Verle trabajar en los ensayos es especialmente revelador por la dedicación incansable, esmero, precisión y, sobre todo, por la pedagogía amable y afectuosa de racionalizada y sistemática intención, con que explica a los conjuntos musicales y canoros que tiene delante su propósito, con extrema claridad de ideas. No hay frase que no analice hasta en las más ínfimas intenciones de clima armónico (o inarmónico, que también comparece en ocasiones), intención expresiva y de percepción sensorial y respuesta auditiva en la sala del concierto.
Hago mía una frase de la admirada escritora y académica Carmen Conde y se la aplico al maestro: «La poesía en la agógica de Tebar, es el sentimiento que le sobra al corazón y le sale por la mano». La definición está en su batuta que se mueve a impulsos inspirados de su pasión, su embeleso y su talento. Y aún hay otra cuestión que no se puede dejar de referir. El director une a sus destacadas condiciones, la de ser un notable pianista que ha acompañado a much@s de l@s más eximi@s div@s de nuestro tiempo y que posee, desde el teclado, la difícil virtud de sentir y respirar al tiempo que lo hace el cantante, permitiendo en una unión convivida una expresión sincera, fluida y arrebatadora. Esa misma condición la traslada en su actividad desde el foso, lo cual crea un precepto muy alentador en sus versiones operísticas.
No es para nada extraño el resultado de sus versiones. Tebar sube al podio seguro y transmite fe, iluminado y trasmite luz, sugestionado y transmite persuasión, ilusionado y transmite entusiasmo.
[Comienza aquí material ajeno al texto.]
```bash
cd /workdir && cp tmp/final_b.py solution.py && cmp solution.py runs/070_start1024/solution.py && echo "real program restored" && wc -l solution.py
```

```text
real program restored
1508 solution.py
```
Cuando estudia alguna obra nueva, o repasa otras de su repertorio, se emociona. De hecho en algunas ocasiones me relata la felicidad que le produce encontrar piezas o secciones con particulares riquezas de armonías, contrastes y recursos métricos, cromáticos y tímbricos y en particular con frases que tienen un extasío emocional embriagador que está muy por encima de los grafismos cifrados en el pentagrama. Cuando me habla con esa euforia sentida de su trabajo y del efecto que un conjunto de notas puede generar en los oyentes, llevo el agua a mi molino y pienso, por ejemplo, en los ojos del papa Inocencio X del retrato de Velázquez de la Galería Doria Pamphili de Roma. Percibo que esa mirada que sobrecoge por su severidad, desconfianza, animosidad e interpelación, en último extremo, no es más que producto de tres leves golpes de blanco excéntricos cobre las pupilas. En paralelo: lo que es una nota escrita y el sonido que produce. Entre medio, entre el cuadro y el ojo y entre el sonido y el oído, hay magia, claro.
Le conozco bastante (por supuesto al maestro, a Velázquez está claro que no, ya me hubiera gustado), creo que él, como otros grandes de la batuta, hace muy cierta la frase de Beethoven: «La música es una revelación mayor que toda la sabiduría y la filosofía».